Petrolettes In History: Bessie Coleman

Over a century ago, an icon named Bessie Coleman was born. Bessie was the world’s first African American woman pilot, and the first African American to earn an international pilot’s license. Born in January of 1892, she entered our world with an innate yearning to “amount to something,” no matter the odds stacked against her. And those odds stood substantially against her, both as an African/Native American and a female of the South before the era of Civil Rights in America.

While the Emancipation Proclamation was set into effect, African Americans were still fighting an uphill battle at the turn of the century in order to gain their basic rights as citizens of the United States.

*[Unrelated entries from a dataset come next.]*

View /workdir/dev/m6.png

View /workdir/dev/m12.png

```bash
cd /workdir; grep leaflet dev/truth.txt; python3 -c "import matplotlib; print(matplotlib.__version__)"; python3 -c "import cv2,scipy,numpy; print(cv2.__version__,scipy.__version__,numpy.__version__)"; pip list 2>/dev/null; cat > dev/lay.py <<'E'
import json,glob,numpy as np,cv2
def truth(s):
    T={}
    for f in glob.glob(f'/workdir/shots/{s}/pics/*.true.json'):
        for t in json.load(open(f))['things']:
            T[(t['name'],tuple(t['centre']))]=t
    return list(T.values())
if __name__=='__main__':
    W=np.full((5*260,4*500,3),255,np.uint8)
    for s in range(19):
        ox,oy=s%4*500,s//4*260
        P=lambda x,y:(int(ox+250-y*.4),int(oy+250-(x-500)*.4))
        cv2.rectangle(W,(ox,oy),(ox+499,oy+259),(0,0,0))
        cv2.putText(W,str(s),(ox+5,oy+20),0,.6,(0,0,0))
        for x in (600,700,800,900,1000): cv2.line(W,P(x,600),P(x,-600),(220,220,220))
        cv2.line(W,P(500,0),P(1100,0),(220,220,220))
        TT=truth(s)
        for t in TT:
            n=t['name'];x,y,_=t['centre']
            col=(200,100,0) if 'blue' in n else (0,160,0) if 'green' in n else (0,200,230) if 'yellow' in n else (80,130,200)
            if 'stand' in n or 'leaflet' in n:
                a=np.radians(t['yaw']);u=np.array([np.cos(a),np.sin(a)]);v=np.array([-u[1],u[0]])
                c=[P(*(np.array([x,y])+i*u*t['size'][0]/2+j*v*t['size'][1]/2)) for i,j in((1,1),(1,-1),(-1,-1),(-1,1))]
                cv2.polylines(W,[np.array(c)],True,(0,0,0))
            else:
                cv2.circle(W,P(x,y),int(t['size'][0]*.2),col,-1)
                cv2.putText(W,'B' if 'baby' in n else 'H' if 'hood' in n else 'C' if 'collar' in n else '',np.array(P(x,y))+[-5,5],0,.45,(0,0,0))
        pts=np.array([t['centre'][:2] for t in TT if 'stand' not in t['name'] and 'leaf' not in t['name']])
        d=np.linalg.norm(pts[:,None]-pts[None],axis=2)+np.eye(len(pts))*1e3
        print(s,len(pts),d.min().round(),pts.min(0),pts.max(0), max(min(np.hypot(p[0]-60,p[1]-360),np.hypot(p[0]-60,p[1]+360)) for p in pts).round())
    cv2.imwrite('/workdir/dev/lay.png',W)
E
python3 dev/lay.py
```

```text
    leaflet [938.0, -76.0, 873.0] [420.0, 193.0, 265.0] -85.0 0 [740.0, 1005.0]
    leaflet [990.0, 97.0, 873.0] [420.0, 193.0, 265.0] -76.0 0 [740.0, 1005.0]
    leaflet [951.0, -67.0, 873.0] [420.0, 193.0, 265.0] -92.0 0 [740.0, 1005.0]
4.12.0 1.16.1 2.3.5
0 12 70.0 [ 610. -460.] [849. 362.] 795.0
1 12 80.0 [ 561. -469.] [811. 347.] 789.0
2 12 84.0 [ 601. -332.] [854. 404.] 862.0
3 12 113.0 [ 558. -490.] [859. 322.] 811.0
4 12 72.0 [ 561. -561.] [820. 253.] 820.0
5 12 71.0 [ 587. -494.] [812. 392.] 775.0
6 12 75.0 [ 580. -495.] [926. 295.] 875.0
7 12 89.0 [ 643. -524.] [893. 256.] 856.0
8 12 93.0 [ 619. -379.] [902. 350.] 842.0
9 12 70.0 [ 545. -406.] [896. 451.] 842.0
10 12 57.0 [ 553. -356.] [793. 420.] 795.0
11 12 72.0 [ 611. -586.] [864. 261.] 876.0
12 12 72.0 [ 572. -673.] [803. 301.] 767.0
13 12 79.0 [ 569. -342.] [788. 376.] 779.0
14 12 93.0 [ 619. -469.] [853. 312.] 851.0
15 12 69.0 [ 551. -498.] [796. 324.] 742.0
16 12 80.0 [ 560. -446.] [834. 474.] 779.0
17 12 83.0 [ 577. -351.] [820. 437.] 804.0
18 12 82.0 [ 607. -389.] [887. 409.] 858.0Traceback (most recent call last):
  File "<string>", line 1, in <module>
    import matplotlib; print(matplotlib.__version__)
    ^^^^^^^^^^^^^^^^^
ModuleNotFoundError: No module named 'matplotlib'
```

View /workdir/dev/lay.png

Turmoil stirred throughout the black communities as racism grew rampantly with the rise of the violent extremist groups such as the Ku Klux Klan and the enforcement of “Jim Crow laws” leading to segregation in public facilities. With little to no rights, most blacks were subjected to a life poverty and in order to have any chance at livelihood many black Southerners took jobs on White-owned lands as sharecroppers, reverting back to a life of slavery under the guise of “indebtedness.”

As the child of sharecroppers, Bessie by no means had a ticket to success. In a world where every right was being pried away and people were dying left and right due to the color of their skin, her story brings about a true lesson of tenacity and the power of having a dream.